Michael Behe (born 1952 in Altoona, Pennsylvania) is a biochemist and an influential intelligent-design theorist. A Professor of Biochemistry at Lehigh University and a Senior Fellow at the Discovery Institute’s Center for Science and Culture, he received his PhD in biochemistry from the University of Pennsylvania in 1978. His dissertation was on aspects of sickle-cell disease, and his postdoctoral work on DNA was conducted at the National Institute of Health. With research interests involving the delineation of design and natural selection in protein structures, he wrote what has been arguably the single most effective book so far in bringing the question of Darwin versus Design to public attention, Darwin’s Black Box: The Biochemical Challenge of Evolution (Free Press, 1996). The magazines National Review and World both selected it as one of the 100 most important books of the 20th century.

Behe is a lifelong Roman Catholic who recalls of his childhood that, “I don’t recall evolution ever being a topic of discussion. It just didn’t register at the Behe house … I think [my parents’] lack of interest faithfully reflects a laissez-faire attitude of Catholics toward the theory. Evolution never was the problem in the Catholic Church that it was in various Protestant denominations.” He “saw no theological problem with Darwin’s theory (properly understood) — and [I] still don’t.” Behe began to doubt Darwinism when he chanced upon a notice in a book-club newsletter about biochemist Michael Denton’s then recently published book Evolution: A Theory in Crisis (1985). Reading U.C. Berkeley law professor Phillip Johnson’s Darwin on Trial (1991) gave further support to his changed views. Johnson himself later encouraged Behe to put his own insights from biochemistry into book form for a general audience — something that professional scientists by custom often avoid doing. Behe’s criticism of Darwinism has to do not with common descent, which he accepts, but with the specific evolutionary mechanism proposed by Darwin.
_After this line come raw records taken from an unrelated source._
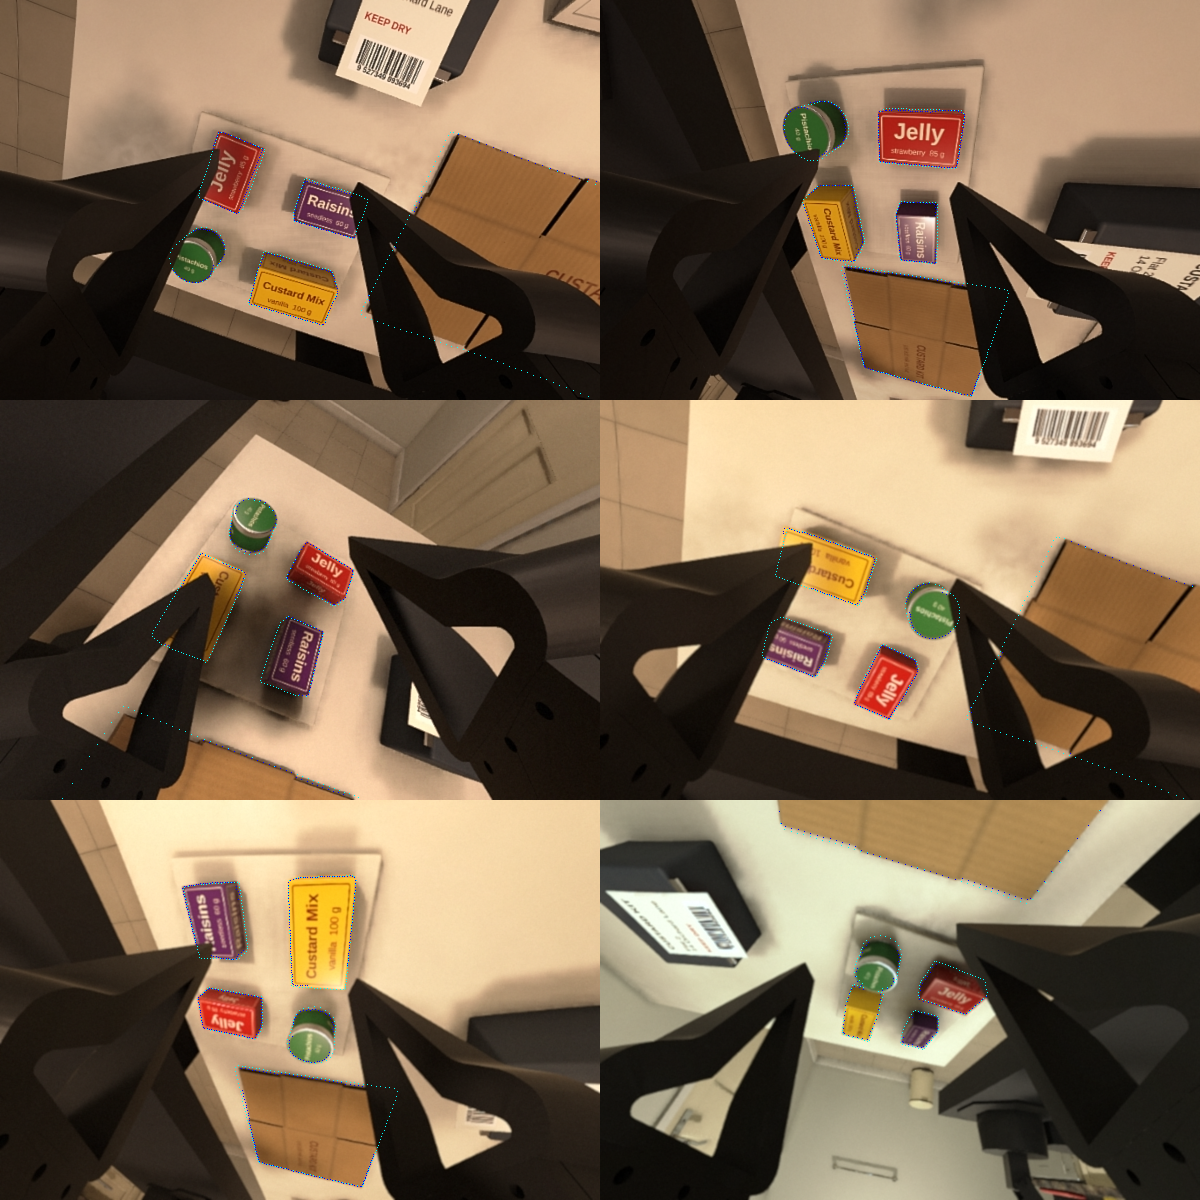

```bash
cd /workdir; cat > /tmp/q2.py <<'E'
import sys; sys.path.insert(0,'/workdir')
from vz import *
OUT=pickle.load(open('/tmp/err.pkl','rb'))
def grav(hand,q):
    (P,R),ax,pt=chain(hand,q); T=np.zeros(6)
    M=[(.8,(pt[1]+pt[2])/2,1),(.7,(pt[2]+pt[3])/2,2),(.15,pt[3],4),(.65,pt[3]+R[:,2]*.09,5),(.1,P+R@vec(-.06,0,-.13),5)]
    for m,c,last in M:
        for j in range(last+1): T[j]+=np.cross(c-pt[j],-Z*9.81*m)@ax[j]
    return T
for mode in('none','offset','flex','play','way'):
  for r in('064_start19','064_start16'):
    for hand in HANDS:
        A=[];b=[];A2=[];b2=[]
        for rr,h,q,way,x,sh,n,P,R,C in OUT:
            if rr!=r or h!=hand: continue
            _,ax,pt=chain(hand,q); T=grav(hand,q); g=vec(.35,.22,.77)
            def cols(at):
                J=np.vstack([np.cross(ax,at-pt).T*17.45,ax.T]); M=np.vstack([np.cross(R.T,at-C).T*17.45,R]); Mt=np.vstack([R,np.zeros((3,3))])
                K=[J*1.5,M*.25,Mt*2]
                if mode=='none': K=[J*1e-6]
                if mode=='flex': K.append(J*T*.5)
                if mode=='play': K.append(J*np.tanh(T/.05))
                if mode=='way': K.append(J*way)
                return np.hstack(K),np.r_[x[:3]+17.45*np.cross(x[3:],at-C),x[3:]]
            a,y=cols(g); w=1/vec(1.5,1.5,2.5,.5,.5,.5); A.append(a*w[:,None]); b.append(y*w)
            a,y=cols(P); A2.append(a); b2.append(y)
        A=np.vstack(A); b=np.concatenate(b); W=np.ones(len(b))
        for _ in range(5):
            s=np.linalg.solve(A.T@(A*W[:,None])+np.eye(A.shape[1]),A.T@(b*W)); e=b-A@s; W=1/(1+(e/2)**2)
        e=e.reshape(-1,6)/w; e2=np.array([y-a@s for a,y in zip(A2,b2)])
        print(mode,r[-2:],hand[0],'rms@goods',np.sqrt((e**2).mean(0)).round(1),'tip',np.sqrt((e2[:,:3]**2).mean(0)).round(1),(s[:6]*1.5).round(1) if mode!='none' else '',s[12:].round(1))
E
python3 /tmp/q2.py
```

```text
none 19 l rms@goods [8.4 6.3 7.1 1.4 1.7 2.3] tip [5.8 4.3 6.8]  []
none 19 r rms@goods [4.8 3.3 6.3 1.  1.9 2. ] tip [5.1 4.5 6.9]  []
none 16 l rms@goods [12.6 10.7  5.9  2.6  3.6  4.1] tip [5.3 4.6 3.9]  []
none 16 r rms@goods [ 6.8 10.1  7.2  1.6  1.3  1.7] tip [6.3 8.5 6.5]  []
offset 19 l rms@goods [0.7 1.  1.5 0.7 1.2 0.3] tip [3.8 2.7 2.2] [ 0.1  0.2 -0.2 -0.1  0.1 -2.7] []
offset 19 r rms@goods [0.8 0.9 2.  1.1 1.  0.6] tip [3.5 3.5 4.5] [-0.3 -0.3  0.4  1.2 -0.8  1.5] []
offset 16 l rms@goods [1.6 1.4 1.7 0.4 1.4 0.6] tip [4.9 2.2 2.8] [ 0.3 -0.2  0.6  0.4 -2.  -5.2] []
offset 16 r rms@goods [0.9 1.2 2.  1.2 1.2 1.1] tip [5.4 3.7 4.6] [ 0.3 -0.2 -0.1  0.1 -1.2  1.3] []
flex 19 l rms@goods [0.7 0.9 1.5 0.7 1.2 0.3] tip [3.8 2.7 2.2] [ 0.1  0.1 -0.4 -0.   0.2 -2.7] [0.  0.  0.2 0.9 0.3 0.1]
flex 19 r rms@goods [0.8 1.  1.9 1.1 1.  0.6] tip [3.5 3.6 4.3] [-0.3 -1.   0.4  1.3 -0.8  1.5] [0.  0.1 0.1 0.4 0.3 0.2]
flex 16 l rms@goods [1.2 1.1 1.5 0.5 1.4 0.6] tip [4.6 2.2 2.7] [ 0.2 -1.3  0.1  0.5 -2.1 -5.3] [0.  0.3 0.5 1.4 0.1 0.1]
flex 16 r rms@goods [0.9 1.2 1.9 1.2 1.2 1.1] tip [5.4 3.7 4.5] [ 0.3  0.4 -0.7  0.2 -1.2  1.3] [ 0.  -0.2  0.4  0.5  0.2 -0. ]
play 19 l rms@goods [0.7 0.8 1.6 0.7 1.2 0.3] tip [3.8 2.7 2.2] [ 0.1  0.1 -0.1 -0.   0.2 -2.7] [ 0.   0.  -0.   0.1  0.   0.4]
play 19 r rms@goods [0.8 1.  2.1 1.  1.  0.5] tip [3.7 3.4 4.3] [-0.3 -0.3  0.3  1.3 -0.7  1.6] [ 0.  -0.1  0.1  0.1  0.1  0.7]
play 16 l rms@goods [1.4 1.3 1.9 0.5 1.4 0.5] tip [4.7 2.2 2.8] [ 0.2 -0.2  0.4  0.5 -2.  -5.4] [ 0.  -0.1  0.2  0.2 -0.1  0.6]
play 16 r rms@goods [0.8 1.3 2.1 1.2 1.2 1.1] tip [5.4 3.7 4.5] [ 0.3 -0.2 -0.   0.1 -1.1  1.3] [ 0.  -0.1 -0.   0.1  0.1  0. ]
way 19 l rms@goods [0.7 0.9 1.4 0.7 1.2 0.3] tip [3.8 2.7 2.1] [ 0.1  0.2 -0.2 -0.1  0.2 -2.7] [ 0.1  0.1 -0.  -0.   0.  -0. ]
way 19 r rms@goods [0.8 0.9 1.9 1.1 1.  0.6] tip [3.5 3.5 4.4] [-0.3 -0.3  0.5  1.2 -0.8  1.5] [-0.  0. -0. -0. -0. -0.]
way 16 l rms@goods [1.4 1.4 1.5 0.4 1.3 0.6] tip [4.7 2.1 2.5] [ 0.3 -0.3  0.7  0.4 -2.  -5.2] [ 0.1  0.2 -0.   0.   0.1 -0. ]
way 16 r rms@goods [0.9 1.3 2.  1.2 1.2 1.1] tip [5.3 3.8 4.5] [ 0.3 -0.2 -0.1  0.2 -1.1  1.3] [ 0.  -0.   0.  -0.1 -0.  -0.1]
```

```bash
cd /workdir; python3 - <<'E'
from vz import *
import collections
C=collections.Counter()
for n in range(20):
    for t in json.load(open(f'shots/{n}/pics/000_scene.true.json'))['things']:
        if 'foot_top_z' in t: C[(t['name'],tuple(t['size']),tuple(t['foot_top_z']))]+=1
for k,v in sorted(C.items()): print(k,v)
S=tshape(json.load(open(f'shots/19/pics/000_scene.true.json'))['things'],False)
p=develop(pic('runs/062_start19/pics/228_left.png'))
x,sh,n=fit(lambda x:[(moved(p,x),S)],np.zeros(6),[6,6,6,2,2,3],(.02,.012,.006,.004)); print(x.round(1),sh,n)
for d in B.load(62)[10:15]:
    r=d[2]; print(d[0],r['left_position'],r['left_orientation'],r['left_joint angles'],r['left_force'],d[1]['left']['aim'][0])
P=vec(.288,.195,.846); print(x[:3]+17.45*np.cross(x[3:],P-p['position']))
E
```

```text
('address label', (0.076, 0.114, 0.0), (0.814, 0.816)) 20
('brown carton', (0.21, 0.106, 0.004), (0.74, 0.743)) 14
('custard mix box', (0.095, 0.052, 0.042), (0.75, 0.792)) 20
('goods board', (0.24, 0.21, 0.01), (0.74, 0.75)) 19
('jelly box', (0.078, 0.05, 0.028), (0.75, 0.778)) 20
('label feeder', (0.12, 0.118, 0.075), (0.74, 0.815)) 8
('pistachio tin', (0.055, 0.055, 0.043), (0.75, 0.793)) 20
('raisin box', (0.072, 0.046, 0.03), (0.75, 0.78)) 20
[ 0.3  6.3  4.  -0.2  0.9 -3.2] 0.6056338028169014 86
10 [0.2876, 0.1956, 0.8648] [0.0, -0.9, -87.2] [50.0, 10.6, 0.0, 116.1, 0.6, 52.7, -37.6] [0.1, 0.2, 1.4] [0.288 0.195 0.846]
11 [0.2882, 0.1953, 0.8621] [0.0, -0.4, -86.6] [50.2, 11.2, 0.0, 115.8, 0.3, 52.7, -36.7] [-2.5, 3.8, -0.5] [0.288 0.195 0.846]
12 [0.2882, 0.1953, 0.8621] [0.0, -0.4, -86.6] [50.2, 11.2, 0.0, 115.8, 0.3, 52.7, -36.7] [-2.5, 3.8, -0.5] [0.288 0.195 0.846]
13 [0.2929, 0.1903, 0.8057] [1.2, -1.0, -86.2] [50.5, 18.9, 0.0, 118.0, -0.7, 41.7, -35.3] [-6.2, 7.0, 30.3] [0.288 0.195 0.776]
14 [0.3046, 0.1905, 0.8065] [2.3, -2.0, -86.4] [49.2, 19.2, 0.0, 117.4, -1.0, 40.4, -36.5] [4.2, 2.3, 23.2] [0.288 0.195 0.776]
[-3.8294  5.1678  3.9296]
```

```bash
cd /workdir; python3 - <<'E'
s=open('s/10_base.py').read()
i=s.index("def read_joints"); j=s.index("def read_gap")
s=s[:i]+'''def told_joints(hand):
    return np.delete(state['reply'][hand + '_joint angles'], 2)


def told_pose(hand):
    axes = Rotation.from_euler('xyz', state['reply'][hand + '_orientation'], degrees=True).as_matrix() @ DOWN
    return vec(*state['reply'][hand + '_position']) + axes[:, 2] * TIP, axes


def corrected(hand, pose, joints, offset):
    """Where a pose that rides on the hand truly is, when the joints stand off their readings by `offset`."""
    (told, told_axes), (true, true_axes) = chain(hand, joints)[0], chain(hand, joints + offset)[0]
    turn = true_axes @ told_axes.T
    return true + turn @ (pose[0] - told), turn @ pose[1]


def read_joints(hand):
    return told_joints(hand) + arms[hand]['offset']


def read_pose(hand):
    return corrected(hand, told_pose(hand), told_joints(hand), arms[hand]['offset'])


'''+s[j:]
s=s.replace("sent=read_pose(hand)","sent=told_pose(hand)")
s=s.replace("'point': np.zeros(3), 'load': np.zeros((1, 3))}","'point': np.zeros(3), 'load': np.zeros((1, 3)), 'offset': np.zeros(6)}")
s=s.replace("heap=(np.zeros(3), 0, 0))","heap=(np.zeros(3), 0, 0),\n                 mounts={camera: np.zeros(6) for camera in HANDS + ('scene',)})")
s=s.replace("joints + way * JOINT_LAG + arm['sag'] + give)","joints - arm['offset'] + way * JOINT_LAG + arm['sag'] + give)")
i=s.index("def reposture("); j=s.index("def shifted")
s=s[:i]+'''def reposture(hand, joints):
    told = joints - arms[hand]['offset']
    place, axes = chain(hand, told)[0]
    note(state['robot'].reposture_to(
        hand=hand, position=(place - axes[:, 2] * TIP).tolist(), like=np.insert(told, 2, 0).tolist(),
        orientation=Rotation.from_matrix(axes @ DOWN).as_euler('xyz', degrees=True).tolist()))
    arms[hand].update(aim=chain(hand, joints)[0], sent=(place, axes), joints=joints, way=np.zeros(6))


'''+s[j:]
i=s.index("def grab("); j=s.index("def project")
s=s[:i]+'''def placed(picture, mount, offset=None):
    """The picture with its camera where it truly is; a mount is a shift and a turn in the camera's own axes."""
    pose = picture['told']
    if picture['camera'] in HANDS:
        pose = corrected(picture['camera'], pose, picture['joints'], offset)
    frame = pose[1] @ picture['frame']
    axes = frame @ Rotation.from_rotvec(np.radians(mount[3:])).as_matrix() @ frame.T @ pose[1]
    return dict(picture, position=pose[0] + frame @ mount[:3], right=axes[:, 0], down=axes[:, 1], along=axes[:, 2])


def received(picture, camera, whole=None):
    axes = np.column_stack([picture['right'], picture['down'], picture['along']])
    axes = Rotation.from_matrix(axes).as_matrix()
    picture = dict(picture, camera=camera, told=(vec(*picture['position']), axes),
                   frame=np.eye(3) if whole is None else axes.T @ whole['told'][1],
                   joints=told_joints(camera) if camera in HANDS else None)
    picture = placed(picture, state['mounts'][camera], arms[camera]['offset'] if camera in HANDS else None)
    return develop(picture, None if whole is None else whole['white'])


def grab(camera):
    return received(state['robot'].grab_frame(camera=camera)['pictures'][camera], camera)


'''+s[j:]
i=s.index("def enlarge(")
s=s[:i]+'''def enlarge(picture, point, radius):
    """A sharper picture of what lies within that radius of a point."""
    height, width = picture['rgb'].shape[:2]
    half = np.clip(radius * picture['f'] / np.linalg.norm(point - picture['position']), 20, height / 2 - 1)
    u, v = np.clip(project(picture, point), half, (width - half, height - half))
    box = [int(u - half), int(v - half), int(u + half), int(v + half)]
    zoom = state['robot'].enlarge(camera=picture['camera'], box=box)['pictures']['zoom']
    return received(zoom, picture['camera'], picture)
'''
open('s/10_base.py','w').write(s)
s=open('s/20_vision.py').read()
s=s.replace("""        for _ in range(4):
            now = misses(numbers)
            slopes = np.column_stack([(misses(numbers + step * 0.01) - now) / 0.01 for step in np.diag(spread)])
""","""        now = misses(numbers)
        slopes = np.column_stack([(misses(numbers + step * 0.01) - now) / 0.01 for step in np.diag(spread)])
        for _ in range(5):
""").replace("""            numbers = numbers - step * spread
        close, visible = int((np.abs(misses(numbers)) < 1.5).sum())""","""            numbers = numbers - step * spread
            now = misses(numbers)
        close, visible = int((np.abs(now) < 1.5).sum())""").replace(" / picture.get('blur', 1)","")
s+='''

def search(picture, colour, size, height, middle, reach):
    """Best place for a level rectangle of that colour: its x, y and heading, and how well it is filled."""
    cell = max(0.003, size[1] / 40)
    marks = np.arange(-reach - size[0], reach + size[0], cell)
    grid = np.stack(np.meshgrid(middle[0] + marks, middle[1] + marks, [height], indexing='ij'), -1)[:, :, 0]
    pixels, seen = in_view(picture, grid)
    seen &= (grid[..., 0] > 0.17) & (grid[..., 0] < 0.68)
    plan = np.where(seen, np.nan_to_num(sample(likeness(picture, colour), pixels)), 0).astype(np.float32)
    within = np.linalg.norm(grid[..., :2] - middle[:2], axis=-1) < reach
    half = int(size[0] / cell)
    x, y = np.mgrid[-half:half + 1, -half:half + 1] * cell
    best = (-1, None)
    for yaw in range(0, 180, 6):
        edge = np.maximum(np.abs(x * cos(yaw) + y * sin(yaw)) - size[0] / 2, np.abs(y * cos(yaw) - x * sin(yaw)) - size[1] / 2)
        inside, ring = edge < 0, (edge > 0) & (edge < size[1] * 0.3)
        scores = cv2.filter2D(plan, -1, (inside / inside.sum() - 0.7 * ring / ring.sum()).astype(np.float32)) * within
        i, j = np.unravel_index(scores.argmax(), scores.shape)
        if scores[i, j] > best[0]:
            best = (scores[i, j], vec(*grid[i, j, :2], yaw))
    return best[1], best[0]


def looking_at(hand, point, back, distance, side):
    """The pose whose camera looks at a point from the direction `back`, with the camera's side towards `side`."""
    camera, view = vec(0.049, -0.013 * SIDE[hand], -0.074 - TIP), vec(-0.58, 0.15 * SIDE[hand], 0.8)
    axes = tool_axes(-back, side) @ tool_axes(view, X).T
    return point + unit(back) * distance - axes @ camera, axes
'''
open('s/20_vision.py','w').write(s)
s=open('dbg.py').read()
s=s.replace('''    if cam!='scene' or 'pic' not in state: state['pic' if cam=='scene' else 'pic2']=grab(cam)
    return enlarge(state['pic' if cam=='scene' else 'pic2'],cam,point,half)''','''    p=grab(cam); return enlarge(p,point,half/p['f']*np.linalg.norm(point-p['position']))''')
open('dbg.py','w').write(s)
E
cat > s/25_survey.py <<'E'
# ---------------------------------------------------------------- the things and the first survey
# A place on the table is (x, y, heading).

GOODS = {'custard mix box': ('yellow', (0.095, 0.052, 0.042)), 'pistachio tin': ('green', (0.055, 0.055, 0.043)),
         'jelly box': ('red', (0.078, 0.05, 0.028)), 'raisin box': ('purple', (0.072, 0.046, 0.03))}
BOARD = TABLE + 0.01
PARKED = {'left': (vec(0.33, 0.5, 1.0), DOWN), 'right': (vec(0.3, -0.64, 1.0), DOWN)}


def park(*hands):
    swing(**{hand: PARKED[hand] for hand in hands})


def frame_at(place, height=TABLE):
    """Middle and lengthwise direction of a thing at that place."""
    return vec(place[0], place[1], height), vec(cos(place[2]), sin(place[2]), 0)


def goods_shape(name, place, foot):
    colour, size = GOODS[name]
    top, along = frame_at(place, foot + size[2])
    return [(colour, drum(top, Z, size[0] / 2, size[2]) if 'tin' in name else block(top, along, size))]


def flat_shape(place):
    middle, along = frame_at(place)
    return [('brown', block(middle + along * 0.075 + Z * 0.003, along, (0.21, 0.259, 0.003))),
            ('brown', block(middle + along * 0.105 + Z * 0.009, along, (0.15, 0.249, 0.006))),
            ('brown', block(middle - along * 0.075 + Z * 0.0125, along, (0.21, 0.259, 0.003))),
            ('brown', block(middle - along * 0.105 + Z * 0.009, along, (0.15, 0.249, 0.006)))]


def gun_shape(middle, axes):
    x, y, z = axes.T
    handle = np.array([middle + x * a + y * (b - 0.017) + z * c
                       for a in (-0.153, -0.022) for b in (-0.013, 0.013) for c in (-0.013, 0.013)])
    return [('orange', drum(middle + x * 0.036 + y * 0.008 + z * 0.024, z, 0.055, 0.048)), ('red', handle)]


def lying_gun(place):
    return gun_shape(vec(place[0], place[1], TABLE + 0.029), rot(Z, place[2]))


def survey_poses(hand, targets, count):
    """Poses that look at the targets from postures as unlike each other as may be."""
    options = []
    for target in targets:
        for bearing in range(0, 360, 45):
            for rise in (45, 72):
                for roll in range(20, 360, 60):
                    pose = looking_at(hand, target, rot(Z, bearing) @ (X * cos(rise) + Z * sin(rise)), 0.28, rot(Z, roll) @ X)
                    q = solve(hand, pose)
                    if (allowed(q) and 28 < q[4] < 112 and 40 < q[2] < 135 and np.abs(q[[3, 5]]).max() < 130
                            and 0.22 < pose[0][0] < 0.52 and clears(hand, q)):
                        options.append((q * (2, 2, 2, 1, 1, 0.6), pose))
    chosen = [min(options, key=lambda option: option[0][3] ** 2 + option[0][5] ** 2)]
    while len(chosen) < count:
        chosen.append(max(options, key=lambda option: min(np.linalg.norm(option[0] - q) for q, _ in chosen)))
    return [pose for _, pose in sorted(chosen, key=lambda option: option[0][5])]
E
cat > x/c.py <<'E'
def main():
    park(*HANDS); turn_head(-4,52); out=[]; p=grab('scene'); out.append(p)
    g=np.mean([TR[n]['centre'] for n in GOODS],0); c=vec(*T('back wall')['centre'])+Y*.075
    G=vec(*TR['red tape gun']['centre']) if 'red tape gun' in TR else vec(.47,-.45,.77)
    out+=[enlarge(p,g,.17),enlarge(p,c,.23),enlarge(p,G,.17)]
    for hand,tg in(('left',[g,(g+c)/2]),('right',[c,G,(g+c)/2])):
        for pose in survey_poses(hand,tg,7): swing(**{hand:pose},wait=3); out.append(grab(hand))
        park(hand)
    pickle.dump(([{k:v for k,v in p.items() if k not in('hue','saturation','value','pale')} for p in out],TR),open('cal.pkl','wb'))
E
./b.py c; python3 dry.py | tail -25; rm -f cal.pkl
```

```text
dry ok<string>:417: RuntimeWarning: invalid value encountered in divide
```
Behe is best known for pioneering the scientific debate about “irreducible complexity.” As he argued in Darwin’s Black Box, an integrated biological system, or any other, is irreducibly complex if its ability to function depends on the presence of multiple interacting features where, in the absence of even one, the system will fail. Behe asks how there could exist an evolutionary pathway to the development of such a system.

Darwinian theory requires that each minor evolutionary modification be “selected” for some benefit it gives to the organism. These modifications occur gradually over generations, without plan or purpose. But an irreducibly complex system—Behe gives various examples including the bacterial flagellum, resembling an outboard board, and blood clotting—cannot be produced by such a method because the system will not function until all the parts are in place. No benefit is conferred until the entire system is complete, thus requiring forethought and intention — or in a word, “design.”

The more “unselected” steps required in imaging the evolution of a system, the more irreducibly complex it is deemed to be, and the more unlikely a Darwinian explanation becomes.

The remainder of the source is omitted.